淳德妃瞪大了眼睛,半晌才反应过来,原来如此……
“这又如何?到底有什么法子可以扳倒瑜嫔?”
“嫔妾看皇上颇宠爱瑜嫔,二人之间情愫不浅啊……可是姐姐细想,瑜嫔若是知道此事真相,会如何?”
“嗯……那一定会向皇上问清此事。”淳德妃以己度人,料想林月卿一定会如此做。
这下她倒是有点头绪了:“那本宫便推她一把,找出事情真相,再说与她听,以她的性子,必定会与皇上离心,说不定皇上还会从此厌弃了她!”
“娘娘英明。”见淳德妃已经想出对策,王珍桦眼底闪过一丝得意。
“等等——你为什么要帮本宫?你又是怎么知道这些事的?”淳德妃还未开心一刻,便又狐疑的看向王珍桦。
王珍桦早有准备,她此次就是来向淳德妃交个投名状。
淳德妃对她多次的示好都忽略过去,她无奈只能尽力寻找“投名状”,皇天不负有心人,她多番查证,才发现这一点端倪。
“嫔妾与哥哥都还仰仗着姐姐和王家,自然是以姐姐为重,来日……嫔妾还等着侄子坐上皇位呢……嫔妾自然会好好帮助姐姐,唯姐姐马首是瞻。”

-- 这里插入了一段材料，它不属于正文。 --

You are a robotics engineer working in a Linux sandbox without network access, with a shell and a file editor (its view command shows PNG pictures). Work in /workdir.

淳德妃被她拍马屁拍得十分顺心,脸上的笑意也越来越深。
“你倒是细心,算你能干。”
“倒也不全是嫔妾的功劳,嫔妾宫里的小宫女曾是照顾大公主的乳母之女,她母亲就是当日带大公主前往皇庙的人,所以听到了这些,又说与她女儿听,这一来二去,嫔妾也就知道了。”
淳德妃得意的大笑:“真是天助我也啊……”
王珍桦掩去眼底的一抹精光,转而看向淳德妃的眼神真诚又纯真。
“行了,你有心了,此事本宫细细查一查,来日少不了你的好处。”
“是,那嫔妾就先告退了。”
淳德妃颔首,一抹狠毒的笑凝固在唇边,这次她一定要林月卿狠狠栽个跟头才行!
*
承乾宫内
林月卿正在思考着什么,在屋里踱来踱去。
青栀好奇道:“怎么了娘娘,您有什么心事吗?”
林月卿摇摇头,她不是有心事,而是她让玉琴查了新来的奴才们的底细,全都是干干净净。
宫女们都是宫里放出去的宫女在民间所生的,这一类宫女叫做宫生子,与府里的家生子一样,都很是效忠主家,在宫里都是很干净的底子的。
而太监们竟都是从王府里跟着上来的,先前在内省司做事,后来才被调去了内务府。
内省司可是专门管教奴才的地方,从那里出来的奴才最是懂规矩。
“小主,玉琴姑姑求见。”
“让她进来。”
玉琴一见着林月卿先行了个礼,随后笑道:“小主,奴婢打听清楚了,是元茂公公特地关照内务府,挑了些个妥当的人来伺候。”
元茂,那便是皇上的意思了,皇上这是要往自己身边围个铁桶?
那自己岂不是日日都在他的监视之下?
林月卿忍不住起了鸡皮疙瘩,眸色一暗,她不明白皇上为什么不让内务府挑人,而要安排这些个人在她这。